Господин Жюль Сандо предложил мне руку, и мы пошли к Авеню де Шанз-Элизе. Было девять часов, когда мы достигли улицы де Шайо, где проживала мадам Эмиль де Жирарден. Она жила в своего рода греческом храме, построенном примерно в тридцати футах ниже уровня улицы, и вниз к которому мы должны были спускаться, как будто входили в погреб.

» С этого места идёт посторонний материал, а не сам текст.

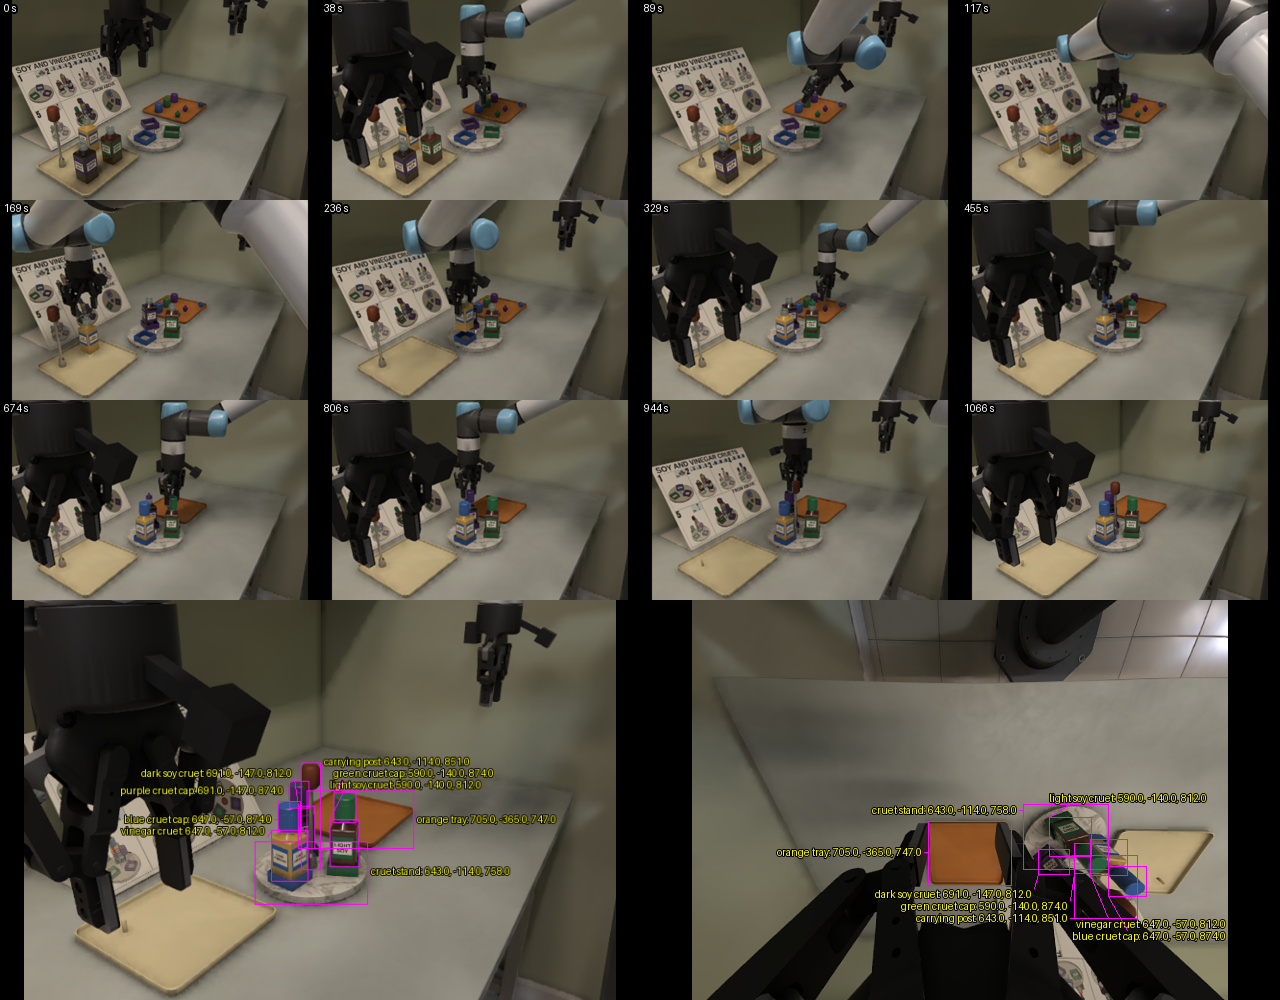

Дом был полон колонн, статуй, цветов, картин, канделябров и слуг в черных фраках и коротких бриджах; но все в этом месте выглядело таким случайным и эфемерным, что граф де Сен-Брис, очень остроумный завсегдатай дома, имел обыкновение говорить: — «Всякий раз, когда я посещаю это место, я всегда боюсь найти лошадей проданными, слуг уволенными, мужа сбежавшим, гостиную закрытой, а дом снесенным». Страхи графа де Сен-Бриса, должно быть, были развеяны в этот вечер. Все было на своих местах — лошади, слуги, муж, гостиная, дом. Мадам Эмиль де Жирарден была в полном наряде; рукописная трагедия была у нее на коленях. Я встретил в гостиной господина Виктора Гюго, господина де Ламартина, господина Альфреда де Мюссе, три звезды наших поэтических небес; господина Теофиля Готье, господина Мери, господина Полена Лимерака, второстепенные планеты; мадам Жорж Санд, великую романистку-амазонку; некоторых врачей, некоторых художников, двух или трех актеров из Французской Комедии и некоторых других джентльменов. В этот период времени мадам Эмиль де Жирарден было сорок пять лет. Ее льстецы все еще говорили о ее красоте. Ее разговор был ослепительным, но ему не хватало очарования: ее таланты навязывали себя; ее остроты брали вас штурмом. Сила преодолела все, что было похоже на грацию, и двухчасовой разговор с мадам Эмиль де Жирарден оставлял человека с головной болью или истощенным от усталости. Тем не менее, один из ее самых пылких поклонников высказал этот странный парадокс о ней: «Она была бы первой женщиной века, если бы она всегда говорила и никогда не написала ни строчки».